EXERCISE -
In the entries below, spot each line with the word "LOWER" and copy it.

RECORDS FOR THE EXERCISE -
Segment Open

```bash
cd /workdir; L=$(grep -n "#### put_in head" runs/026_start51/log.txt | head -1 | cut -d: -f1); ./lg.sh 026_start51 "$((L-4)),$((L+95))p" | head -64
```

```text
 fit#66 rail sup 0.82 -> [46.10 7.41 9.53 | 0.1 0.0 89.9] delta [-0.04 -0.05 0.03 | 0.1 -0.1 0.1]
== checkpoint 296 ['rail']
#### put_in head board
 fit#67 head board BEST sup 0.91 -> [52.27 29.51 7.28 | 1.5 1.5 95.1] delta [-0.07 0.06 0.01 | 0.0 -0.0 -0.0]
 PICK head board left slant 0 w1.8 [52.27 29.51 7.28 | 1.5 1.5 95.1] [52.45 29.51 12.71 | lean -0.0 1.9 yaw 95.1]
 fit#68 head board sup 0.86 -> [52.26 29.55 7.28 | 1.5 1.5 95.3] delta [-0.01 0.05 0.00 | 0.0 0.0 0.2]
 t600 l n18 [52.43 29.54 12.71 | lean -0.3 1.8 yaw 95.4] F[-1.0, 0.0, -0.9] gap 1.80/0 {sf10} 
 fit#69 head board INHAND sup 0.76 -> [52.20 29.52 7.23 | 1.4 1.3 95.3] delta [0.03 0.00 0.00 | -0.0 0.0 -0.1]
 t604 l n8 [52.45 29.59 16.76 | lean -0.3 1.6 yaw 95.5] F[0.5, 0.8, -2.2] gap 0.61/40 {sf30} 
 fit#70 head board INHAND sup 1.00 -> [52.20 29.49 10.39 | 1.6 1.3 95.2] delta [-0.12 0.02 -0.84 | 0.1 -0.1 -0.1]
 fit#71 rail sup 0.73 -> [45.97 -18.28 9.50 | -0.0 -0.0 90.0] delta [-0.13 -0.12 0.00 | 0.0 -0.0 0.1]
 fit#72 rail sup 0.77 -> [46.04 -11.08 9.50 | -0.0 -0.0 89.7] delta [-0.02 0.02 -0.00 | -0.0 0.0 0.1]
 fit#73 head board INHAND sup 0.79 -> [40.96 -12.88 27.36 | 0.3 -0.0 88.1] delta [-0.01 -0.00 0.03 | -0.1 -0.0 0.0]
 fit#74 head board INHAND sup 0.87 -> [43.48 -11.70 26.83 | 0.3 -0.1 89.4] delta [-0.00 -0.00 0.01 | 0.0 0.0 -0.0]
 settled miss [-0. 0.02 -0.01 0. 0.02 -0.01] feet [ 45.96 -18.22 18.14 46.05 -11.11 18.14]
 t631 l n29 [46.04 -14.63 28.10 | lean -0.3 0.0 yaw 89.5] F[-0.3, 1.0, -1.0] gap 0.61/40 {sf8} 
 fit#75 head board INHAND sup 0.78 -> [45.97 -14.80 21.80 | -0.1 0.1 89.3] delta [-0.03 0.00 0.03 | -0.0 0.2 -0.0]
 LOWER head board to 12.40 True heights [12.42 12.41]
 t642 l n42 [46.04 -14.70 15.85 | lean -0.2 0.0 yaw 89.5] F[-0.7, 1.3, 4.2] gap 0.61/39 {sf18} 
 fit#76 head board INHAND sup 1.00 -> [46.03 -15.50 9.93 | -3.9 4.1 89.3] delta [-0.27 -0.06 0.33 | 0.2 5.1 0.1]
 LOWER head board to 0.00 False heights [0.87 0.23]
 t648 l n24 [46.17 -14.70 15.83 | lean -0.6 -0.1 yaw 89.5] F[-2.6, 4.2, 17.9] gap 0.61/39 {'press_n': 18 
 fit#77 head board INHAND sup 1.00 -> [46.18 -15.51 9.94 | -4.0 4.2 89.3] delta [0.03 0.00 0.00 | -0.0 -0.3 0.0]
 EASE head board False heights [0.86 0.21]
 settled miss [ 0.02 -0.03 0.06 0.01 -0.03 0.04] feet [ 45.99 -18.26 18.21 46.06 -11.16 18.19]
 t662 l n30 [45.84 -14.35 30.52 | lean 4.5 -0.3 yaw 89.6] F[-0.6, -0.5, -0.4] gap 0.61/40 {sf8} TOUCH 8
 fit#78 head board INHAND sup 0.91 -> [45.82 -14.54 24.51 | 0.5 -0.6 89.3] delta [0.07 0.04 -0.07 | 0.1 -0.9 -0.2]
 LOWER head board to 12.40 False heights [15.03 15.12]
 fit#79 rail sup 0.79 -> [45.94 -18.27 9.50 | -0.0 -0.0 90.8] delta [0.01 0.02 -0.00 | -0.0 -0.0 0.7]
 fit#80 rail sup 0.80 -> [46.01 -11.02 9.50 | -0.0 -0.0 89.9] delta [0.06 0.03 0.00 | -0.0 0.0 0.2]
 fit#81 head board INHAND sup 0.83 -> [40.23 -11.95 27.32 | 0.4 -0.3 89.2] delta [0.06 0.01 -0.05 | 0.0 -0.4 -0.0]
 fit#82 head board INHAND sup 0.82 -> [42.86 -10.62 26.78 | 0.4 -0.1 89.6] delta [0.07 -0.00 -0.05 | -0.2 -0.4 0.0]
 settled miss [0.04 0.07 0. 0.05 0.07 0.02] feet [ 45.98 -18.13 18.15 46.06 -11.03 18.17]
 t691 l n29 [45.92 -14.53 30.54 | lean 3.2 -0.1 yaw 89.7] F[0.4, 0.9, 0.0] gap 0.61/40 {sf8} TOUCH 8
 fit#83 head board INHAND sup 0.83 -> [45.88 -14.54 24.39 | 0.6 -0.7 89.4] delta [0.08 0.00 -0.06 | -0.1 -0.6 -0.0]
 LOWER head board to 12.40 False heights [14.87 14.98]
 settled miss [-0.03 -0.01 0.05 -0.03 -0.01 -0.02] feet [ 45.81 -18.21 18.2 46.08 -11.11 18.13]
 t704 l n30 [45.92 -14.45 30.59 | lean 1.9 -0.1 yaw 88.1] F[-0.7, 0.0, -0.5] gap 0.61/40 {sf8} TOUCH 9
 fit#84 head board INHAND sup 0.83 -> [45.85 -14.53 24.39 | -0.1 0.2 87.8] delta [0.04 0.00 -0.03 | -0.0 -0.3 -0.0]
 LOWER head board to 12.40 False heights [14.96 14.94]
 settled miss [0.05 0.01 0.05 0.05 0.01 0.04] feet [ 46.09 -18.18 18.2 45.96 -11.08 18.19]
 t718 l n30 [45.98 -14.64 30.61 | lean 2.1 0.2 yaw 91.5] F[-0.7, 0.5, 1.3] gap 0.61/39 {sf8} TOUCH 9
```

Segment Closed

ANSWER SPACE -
 LOWER head board to 12.40 True heights [12.42 12.41]
 LOWER head board to 0.00 False heights [0.87 0.23]
 LOWER head board to 12.40 False heights [15.03 15.12]
 LOWER head board to 12.40 False heights [14.87 14.98]
 LOWER head board to 12.40 False heights [14.96 14.94]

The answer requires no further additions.